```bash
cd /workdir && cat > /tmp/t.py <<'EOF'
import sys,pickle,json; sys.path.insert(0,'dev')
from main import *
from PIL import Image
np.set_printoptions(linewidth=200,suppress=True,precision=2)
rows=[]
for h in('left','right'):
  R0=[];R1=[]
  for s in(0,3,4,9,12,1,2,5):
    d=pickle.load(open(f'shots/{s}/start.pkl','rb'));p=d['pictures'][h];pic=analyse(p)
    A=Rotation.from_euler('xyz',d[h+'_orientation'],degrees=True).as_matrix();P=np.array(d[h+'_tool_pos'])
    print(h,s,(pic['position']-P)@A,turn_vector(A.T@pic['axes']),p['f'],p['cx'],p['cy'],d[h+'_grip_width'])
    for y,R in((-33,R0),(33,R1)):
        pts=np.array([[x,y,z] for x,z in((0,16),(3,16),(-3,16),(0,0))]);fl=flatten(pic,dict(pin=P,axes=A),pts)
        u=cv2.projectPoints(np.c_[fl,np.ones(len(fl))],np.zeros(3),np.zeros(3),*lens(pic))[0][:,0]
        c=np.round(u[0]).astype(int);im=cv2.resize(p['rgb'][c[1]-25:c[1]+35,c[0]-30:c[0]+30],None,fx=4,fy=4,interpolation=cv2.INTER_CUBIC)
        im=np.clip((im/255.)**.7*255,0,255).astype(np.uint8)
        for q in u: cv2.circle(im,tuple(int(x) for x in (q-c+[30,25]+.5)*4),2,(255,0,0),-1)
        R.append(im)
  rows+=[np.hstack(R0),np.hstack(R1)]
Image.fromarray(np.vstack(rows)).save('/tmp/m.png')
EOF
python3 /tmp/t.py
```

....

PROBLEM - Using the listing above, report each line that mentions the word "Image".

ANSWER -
from PIL import Image
Image.fromarray(np.vstack(rows)).save('/tmp/m.png')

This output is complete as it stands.